Scientists tested F-53B, a chemical used to replace banned toxic substances in products like non-stick cookware, and found it severely harms developing fish by causing birth defects and damaging their organs. This matters because F-53B builds up in the environment just like the toxic chemicals it replaced, suggesting it could pose similar health risks to humans through contaminated water and food. The study shows that "safer" chemical alternatives aren't always actually safer and need thorough testing before widespread use.

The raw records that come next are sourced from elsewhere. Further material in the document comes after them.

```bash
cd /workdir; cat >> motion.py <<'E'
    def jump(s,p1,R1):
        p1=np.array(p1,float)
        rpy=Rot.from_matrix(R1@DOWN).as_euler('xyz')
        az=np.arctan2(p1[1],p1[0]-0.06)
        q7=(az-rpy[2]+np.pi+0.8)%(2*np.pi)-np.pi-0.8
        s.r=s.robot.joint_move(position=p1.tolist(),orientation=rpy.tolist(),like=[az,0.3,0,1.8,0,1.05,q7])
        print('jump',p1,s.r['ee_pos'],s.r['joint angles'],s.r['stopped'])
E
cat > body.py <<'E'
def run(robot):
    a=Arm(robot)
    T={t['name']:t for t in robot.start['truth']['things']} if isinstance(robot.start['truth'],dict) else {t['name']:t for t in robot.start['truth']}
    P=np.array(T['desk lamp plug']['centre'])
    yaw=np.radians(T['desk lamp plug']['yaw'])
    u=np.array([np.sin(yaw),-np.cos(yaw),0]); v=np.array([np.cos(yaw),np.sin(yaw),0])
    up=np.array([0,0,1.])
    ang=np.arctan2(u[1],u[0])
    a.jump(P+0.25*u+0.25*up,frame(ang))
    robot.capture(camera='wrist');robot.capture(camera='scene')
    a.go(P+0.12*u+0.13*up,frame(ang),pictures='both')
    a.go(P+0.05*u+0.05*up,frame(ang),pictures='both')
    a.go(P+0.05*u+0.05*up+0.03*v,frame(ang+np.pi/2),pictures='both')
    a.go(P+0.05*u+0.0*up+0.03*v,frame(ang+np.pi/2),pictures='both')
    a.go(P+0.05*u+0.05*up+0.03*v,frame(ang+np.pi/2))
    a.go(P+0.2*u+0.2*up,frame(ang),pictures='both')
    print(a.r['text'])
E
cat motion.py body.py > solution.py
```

Chlorinated polyfluoroalkyl ether sulfonate (F-53B), a common substitute for perfluorooctane sulfonate (PFOS), exhibits similar environmental persistence and bioaccumulation potential, raising concerns about its ecological and health impacts. However, comprehensive toxicological data remain limited for adequate environmental risk assessment. In this study, we evaluated the developmental toxicity of F-53B using embryos/larvae of a commercially important benthic fish, blotched snakehead (Channa maculata). Embryos (<1 h post-fertilization, hpf) were exposed to various concentrations of F-53B (0.002, 0.02, 0.2, and 2 mg/L) for 120 h. Exposure resulted in concentration-dependent adverse effects, including reduced hatching success, increased mortality, and morphological malformations (yolk sac edema, spinal curvature). Histopathological analysis revealed substantial hepatic injury (vacuolization, nuclear pyknosis) and intestinal damage (villi atrophy) at higher concentrations (0.2 and 2 mg/L). Mechanistically, F-53B induced oxidative stress through inhibition of superoxide dismutase (SOD) and catalase (CAT), depletion of glutathione (GSH), and elevated malondialdehyde (MDA). Additionally, the observed immune dysregulation was characterized by the up-regulation of pro-inflammatory cytokines, including interleukin 1β (IL-1β), interleukin 8 (IL-8), and tumor necrosis factor-α (TNF-α), consistent with activation of the TLR-MAPK signaling pathway, and coincided with a shift from metabolic adaptation to pronounced inflammation. These integrated findings indicate that F-53B impairs early development in C. maculata through pathways involving oxidative damage, tissue injury, and immune disruption. This underscores the ecological risk F-53B poses to aquatic organisms and highlights the need for more comprehensive environmental risk assessment.